Fuel prices are displayed on a sign at a gas station on March 03, 2022 in Hampshire, Illinois. Increasing demand and dwindling supplies coupled with global supply uncertainty driven by the war in Ukraine have driven gas prices over $4-per-gallon in many parts of the country.

Scott Olson | Getty Images

Gas prices are surging, with the national average now at the highest in nearly a decade. The rapid ascent is pinching consumers’ pockets, and experts say there may be little end in sight.

The national average for a gallon of regular gas stood at $3.83 on Friday, the highest since Sept. 21, 2012, according to data from AAA. Prices are rising at a fast clip, with Friday’s average nearly 11 cents a gallon above Thursday’s. Americans are paying about 27 cents more than last week, and 41 cents more than a month ago.

In some places consumers are paying a lot more. In California, the state average is now $5.07 per gallon.

The surge in prices has become a headache for President Joe Biden whose administration has vowed for months that it’s working to combat high prices at the pump.

Rising oil prices are behind the spike. West Texas Intermediate crude, the U.S. oil benchmark, topped $116 per barrel Thursday, the highest level since 2008. Russia’s invasion of Ukraine and the subsequent sanctions levied against the nation’s financial sector are prompting fears of supply shortages in what was already a tight market.

More than 50% of the cost of gasoline is based on the price of oil, according to the U.S. Energy Information Administration. Costs associated with refining, distribution, marketing, and taxes make up the rest of the price of gasoline.

As the adage goes “the cure for high prices is high prices” and experts say that demand destruction — in the form of high prices — might be the only thing to quell the surge in crude prices.

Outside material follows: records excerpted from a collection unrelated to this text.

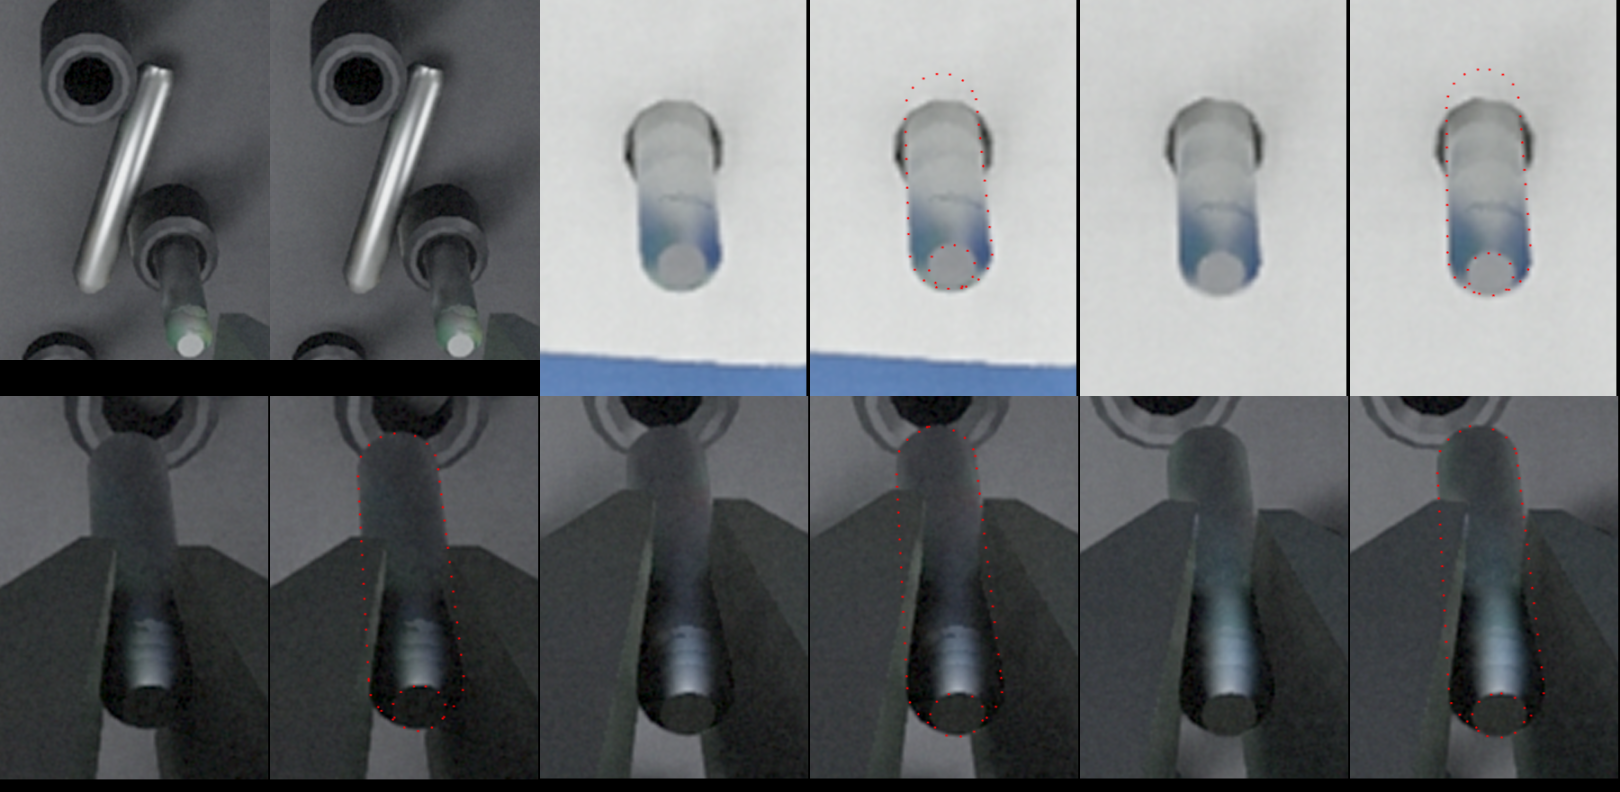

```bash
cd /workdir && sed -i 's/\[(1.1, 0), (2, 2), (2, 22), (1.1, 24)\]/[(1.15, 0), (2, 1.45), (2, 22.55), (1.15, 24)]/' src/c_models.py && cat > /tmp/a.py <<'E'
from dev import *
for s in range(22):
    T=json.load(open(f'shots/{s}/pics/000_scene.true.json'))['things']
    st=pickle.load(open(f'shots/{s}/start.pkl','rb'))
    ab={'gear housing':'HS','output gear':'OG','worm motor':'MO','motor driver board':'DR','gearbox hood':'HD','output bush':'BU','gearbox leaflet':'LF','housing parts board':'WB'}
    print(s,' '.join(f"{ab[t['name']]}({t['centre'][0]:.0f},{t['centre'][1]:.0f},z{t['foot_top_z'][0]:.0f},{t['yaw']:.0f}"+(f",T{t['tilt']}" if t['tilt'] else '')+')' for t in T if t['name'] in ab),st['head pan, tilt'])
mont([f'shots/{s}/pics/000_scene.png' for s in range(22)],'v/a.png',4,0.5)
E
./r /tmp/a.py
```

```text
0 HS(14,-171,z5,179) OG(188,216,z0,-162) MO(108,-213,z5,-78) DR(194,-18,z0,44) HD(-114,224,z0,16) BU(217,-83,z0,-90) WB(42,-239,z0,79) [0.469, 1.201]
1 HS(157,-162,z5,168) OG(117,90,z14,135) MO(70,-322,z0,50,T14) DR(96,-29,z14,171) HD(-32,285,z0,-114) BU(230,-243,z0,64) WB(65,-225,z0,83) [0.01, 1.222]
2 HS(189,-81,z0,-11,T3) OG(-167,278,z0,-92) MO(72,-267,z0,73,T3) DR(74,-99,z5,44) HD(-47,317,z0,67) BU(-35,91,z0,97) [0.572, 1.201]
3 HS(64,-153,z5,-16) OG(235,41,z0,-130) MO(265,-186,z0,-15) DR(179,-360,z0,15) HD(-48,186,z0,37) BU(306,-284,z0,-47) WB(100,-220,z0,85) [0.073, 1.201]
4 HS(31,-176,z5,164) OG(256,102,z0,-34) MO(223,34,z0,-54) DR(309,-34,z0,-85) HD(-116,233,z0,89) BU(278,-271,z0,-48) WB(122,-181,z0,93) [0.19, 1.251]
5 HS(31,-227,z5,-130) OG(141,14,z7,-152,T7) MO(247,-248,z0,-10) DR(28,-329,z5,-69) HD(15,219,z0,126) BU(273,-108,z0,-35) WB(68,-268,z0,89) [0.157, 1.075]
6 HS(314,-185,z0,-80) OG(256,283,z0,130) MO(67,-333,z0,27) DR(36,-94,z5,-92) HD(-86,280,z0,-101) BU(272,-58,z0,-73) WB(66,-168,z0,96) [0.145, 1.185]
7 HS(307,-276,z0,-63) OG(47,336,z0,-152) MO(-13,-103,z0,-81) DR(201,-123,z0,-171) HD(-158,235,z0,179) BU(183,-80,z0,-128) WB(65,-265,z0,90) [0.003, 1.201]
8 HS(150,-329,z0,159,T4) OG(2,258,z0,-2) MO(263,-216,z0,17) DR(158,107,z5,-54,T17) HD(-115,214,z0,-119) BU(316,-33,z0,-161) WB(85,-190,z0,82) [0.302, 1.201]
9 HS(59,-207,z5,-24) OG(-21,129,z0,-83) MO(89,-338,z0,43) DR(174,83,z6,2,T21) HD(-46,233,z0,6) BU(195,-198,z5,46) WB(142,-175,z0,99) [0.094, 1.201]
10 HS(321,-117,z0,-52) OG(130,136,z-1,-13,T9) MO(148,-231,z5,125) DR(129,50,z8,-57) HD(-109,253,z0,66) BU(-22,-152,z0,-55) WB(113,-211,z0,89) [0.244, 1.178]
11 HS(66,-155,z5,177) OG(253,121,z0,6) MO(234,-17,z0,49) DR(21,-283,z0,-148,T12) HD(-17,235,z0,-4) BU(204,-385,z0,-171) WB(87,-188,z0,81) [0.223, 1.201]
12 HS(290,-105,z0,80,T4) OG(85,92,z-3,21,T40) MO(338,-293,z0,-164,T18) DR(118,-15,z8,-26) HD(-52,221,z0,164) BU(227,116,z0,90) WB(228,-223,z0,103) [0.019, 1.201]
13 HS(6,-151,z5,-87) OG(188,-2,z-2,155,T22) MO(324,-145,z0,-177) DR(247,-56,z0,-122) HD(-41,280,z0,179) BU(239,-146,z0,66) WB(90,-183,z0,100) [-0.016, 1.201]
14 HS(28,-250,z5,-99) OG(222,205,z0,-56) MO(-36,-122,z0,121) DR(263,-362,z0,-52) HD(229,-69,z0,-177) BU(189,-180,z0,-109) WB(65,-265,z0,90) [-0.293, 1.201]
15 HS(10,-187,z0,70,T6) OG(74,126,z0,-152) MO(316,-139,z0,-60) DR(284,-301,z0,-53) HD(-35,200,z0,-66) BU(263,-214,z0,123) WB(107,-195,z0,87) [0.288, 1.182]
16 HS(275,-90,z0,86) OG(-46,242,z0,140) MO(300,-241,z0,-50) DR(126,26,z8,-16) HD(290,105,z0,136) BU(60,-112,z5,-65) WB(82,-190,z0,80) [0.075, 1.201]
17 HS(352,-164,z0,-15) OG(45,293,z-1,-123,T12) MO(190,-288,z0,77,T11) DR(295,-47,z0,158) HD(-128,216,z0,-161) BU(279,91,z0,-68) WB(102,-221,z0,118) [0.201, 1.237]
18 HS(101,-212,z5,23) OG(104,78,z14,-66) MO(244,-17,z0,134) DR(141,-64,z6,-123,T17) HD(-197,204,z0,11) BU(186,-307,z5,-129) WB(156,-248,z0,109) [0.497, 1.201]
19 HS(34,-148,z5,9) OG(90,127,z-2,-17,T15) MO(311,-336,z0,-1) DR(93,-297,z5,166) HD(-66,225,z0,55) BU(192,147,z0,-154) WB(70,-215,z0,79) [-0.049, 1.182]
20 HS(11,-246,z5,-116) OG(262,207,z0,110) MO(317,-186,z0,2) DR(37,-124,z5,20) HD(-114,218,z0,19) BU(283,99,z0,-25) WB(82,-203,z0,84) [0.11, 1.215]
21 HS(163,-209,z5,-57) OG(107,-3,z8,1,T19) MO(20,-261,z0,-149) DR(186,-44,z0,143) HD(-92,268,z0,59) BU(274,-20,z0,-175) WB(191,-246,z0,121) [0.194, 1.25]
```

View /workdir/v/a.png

Wells Fargo pegs that number at $130 per barrel of oil or $4.60 per gallon of gasoline

Patrick De Haan, head of petroleum analysis at GasBuddy, predicted the national average could top $4 later this month.

“The fallout from Russia’s oil production or lack thereof is likely to continue impacting us as we head to the peak of summer driving season,” he said Thursday on CNBC’s “The Exchange.”

Gasoline futures settled about 8% higher on Friday, after jumping to the highest level since July 2008 during the session.